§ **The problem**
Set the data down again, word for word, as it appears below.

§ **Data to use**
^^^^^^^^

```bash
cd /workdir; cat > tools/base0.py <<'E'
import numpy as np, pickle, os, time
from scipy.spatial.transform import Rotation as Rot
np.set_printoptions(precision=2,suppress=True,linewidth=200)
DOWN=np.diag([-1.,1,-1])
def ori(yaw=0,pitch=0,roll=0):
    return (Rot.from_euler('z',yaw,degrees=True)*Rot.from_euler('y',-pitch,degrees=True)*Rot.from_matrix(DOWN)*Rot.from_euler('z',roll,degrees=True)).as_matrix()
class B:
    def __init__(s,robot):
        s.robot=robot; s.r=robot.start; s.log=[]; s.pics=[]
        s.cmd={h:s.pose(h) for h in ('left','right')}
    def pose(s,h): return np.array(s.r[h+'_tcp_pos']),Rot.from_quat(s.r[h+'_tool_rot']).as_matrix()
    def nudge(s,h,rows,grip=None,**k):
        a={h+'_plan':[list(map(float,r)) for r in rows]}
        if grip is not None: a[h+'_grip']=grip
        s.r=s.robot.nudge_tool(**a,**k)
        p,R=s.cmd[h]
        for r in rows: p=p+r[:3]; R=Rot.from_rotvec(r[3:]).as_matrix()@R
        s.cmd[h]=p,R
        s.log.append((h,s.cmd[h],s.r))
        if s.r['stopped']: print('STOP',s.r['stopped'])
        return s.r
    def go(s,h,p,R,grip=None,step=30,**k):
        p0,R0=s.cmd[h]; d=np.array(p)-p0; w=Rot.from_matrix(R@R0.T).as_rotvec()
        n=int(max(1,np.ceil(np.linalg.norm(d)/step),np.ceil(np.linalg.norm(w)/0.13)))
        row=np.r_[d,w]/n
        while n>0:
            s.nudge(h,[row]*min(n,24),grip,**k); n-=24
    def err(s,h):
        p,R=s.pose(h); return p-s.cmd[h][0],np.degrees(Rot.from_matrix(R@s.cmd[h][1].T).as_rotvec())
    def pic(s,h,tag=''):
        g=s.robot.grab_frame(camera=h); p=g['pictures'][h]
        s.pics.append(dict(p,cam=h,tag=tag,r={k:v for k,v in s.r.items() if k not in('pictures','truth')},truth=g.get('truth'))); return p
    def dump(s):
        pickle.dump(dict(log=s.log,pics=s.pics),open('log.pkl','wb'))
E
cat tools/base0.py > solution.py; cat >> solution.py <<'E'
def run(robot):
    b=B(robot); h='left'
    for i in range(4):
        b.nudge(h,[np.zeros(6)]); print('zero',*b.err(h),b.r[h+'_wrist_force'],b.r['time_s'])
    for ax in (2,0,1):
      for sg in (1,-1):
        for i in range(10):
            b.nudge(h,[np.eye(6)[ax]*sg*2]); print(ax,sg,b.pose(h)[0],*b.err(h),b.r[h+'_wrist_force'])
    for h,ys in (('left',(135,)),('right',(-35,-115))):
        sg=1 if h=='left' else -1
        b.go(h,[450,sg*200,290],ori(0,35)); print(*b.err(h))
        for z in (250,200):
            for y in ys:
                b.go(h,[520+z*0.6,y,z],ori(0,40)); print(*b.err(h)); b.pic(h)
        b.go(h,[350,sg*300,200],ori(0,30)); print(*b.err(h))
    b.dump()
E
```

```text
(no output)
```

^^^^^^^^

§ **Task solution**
```bash
cd /workdir; cat > tools/base0.py <<'E'
import numpy as np, pickle, os, time
from scipy.spatial.transform import Rotation as Rot
np.set_printoptions(precision=2,suppress=True,linewidth=200)
DOWN=np.diag([-1.,1,-1])
def ori(yaw=0,pitch=0,roll=0):
    return (Rot.from_euler('z',yaw,degrees=True)*Rot.from_euler('y',-pitch,degrees=True)*Rot.from_matrix(DOWN)*Rot.from_euler('z',roll,degrees=True)).as_matrix()
class B:
    def __init__(s,robot):
        s.robot=robot; s.r=robot.start; s.log=[]; s.pics=[]
        s.cmd={h:s.pose(h) for h in ('left','right')}
    def pose(s,h): return np.array(s.r[h+'_tcp_pos']),Rot.from_quat(s.r[h+'_tool_rot']).as_matrix()
    def nudge(s,h,rows,grip=None,**k):
        a={h+'_plan':[list(map(float,r)) for r in rows]}
        if grip is not None: a[h+'_grip']=grip
        s.r=s.robot.nudge_tool(**a,**k)
        p,R=s.cmd[h]
        for r in rows: p=p+r[:3]; R=Rot.from_rotvec(r[3:]).as_matrix()@R
        s.cmd[h]=p,R
        s.log.append((h,s.cmd[h],s.r))
        if s.r['stopped']: print('STOP',s.r['stopped'])
        return s.r
    def go(s,h,p,R,grip=None,step=30,**k):
        p0,R0=s.cmd[h]; d=np.array(p)-p0; w=Rot.from_matrix(R@R0.T).as_rotvec()
        n=int(max(1,np.ceil(np.linalg.norm(d)/step),np.ceil(np.linalg.norm(w)/0.13)))
        row=np.r_[d,w]/n
        while n>0:
            s.nudge(h,[row]*min(n,24),grip,**k); n-=24
    def err(s,h):
        p,R=s.pose(h); return p-s.cmd[h][0],np.degrees(Rot.from_matrix(R@s.cmd[h][1].T).as_rotvec())
    def pic(s,h,tag=''):
        g=s.robot.grab_frame(camera=h); p=g['pictures'][h]
        s.pics.append(dict(p,cam=h,tag=tag,r={k:v for k,v in s.r.items() if k not in('pictures','truth')},truth=g.get('truth'))); return p
    def dump(s):
        pickle.dump(dict(log=s.log,pics=s.pics),open('log.pkl','wb'))
E
cat tools/base0.py > solution.py; cat >> solution.py <<'E'
def run(robot):
    b=B(robot); h='left'
    for i in range(4):
        b.nudge(h,[np.zeros(6)]); print('zero',*b.err(h),b.r[h+'_wrist_force'],b.r['time_s'])
    for ax in (2,0,1):
      for sg in (1,-1):
        for i in range(10):
            b.nudge(h,[np.eye(6)[ax]*sg*2]); print(ax,sg,b.pose(h)[0],*b.err(h),b.r[h+'_wrist_force'])
    for h,ys in (('left',(135,)),('right',(-35,-115))):
        sg=1 if h=='left' else -1
        b.go(h,[450,sg*200,290],ori(0,35)); print(*b.err(h))
        for z in (250,200):
            for y in ys:
                b.go(h,[520+z*0.6,y,z],ori(0,40)); print(*b.err(h)); b.pic(h)
        b.go(h,[350,sg*300,200],ori(0,30)); print(*b.err(h))
    b.dump()
E
```

```text
(no output)
```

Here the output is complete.